As bad as that is, though, Broadway seems to be worse. Bedford Avenue is 10.2 miles long and it had 145 crashes along its length during the period visualized. Broadway, which carries riders from Williamsburg through Bushwick, had 89 crashes over 4.3 miles. That’s 14.2 crashes per mile for Bedford versus 20.7 for Broadway.

Leaving the hipster zone, Church Avenue, which runs east-west, south of Prospect Park, has had 11.2 collisions per mile over its 3.3 mile stretch. That’s not exactly a fun place to be either.

Sepsticemia (sepsis) is the number one reason for admission to NYC hospitals.

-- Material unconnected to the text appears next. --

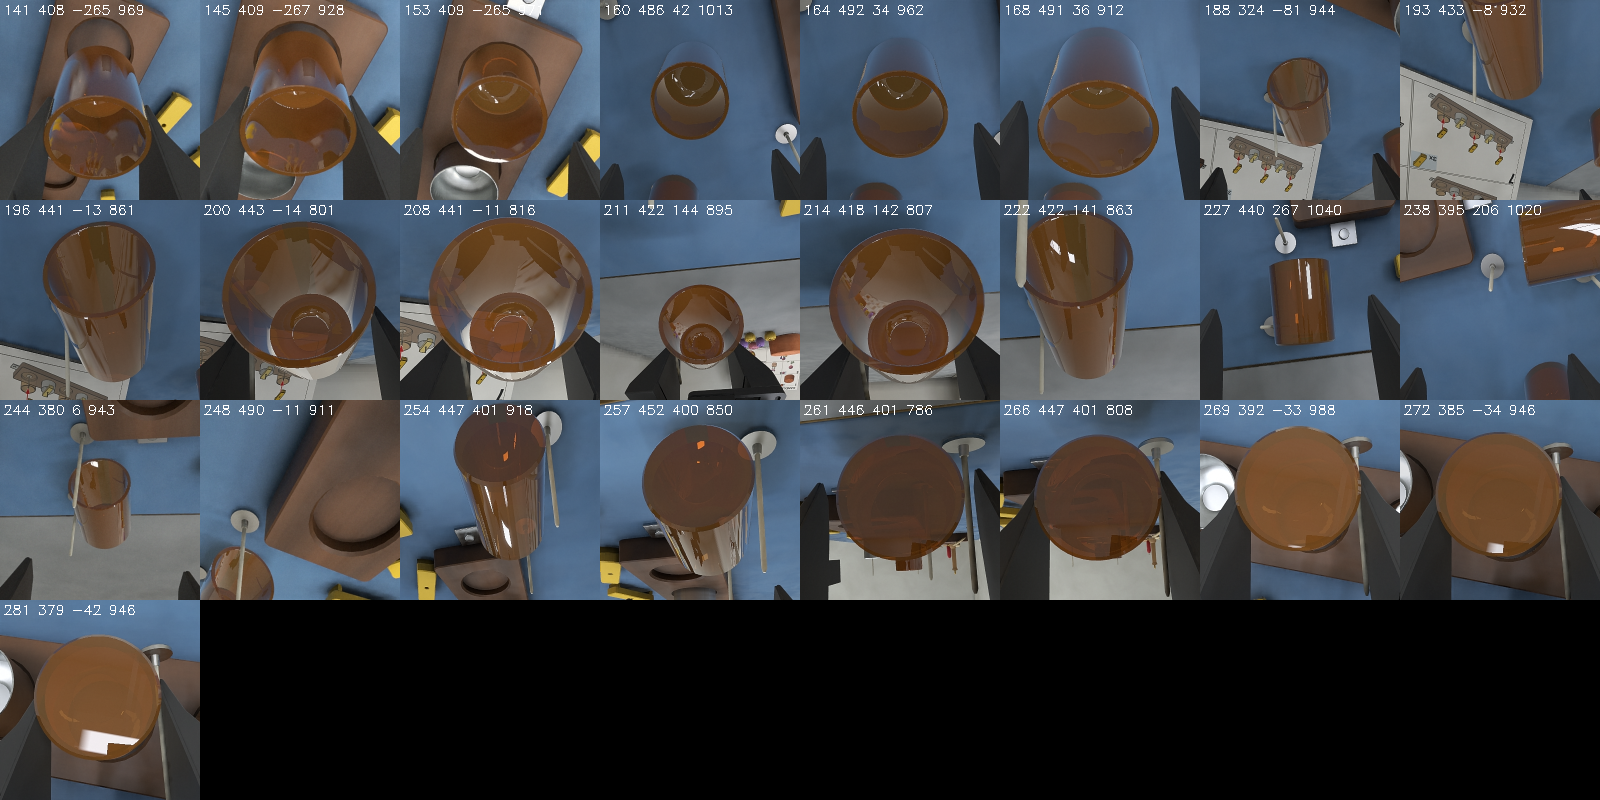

Septicemia is a serious bacterial infection that goes from bad to worse really quickly. Rapid heart rate, red patches on skin, fatigue, those are all signs. People look horribly sick when they have sepsis.

We went through all the Brooklyn hospitals and looked at the top five reasons for admissions at each one. Sepsis shows up on that list a lot. Other leaders: heart related conditions, conditions from alcohol and substance abuse, complications from diabetes, asthma and schizophrenic incidents.

There’s a lot of coffee in Brooklyn.

It looks like Brownsville could do with a shop, though.